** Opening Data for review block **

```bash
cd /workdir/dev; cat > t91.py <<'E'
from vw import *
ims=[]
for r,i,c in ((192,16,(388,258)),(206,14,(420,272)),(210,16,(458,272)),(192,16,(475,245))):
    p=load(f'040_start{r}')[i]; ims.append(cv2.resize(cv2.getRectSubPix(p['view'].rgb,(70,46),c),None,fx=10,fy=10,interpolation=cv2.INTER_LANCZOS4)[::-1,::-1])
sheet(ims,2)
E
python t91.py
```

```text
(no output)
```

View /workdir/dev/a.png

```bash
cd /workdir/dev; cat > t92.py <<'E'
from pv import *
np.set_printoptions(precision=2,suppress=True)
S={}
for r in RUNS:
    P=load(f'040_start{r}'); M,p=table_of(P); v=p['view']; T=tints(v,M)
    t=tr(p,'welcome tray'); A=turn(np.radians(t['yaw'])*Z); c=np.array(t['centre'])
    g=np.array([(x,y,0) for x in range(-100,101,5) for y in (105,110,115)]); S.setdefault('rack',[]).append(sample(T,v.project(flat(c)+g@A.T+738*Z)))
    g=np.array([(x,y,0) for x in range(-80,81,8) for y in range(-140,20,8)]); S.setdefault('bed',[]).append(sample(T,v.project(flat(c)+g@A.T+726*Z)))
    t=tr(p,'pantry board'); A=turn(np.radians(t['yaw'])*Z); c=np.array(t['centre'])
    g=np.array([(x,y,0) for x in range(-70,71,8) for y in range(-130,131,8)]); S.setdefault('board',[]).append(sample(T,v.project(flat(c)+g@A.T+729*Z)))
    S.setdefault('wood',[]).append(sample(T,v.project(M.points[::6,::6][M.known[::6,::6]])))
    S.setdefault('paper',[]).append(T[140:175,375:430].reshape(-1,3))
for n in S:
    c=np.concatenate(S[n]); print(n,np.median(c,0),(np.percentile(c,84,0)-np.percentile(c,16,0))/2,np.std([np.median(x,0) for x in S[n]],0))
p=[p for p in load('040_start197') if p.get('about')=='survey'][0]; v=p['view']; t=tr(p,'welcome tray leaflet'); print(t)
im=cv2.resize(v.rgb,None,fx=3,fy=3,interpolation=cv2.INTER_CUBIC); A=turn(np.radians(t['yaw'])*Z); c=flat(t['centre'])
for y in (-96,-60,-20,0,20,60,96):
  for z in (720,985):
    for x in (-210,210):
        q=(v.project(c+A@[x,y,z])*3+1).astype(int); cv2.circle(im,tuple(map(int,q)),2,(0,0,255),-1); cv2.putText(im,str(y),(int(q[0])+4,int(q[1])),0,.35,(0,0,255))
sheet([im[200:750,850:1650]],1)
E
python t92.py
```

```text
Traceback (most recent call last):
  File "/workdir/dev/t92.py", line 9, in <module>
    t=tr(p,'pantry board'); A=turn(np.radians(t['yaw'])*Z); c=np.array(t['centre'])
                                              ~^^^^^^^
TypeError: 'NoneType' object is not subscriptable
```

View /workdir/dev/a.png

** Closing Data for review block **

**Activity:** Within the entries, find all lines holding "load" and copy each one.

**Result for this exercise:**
    p=load(f'040_start{r}')[i]; ims.append(cv2.resize(cv2.getRectSubPix(p['view'].rgb,(70,46),c),None,fx=10,fy=10,interpolation=cv2.INTER_LANCZOS4)[::-1,::-1])
    P=load(f'040_start{r}'); M,p=table_of(P); v=p['view']; T=tints(v,M)
p=[p for p in load('040_start197') if p.get('about')=='survey'][0]; v=p['view']; t=tr(p,'welcome tray leaflet'); print(t)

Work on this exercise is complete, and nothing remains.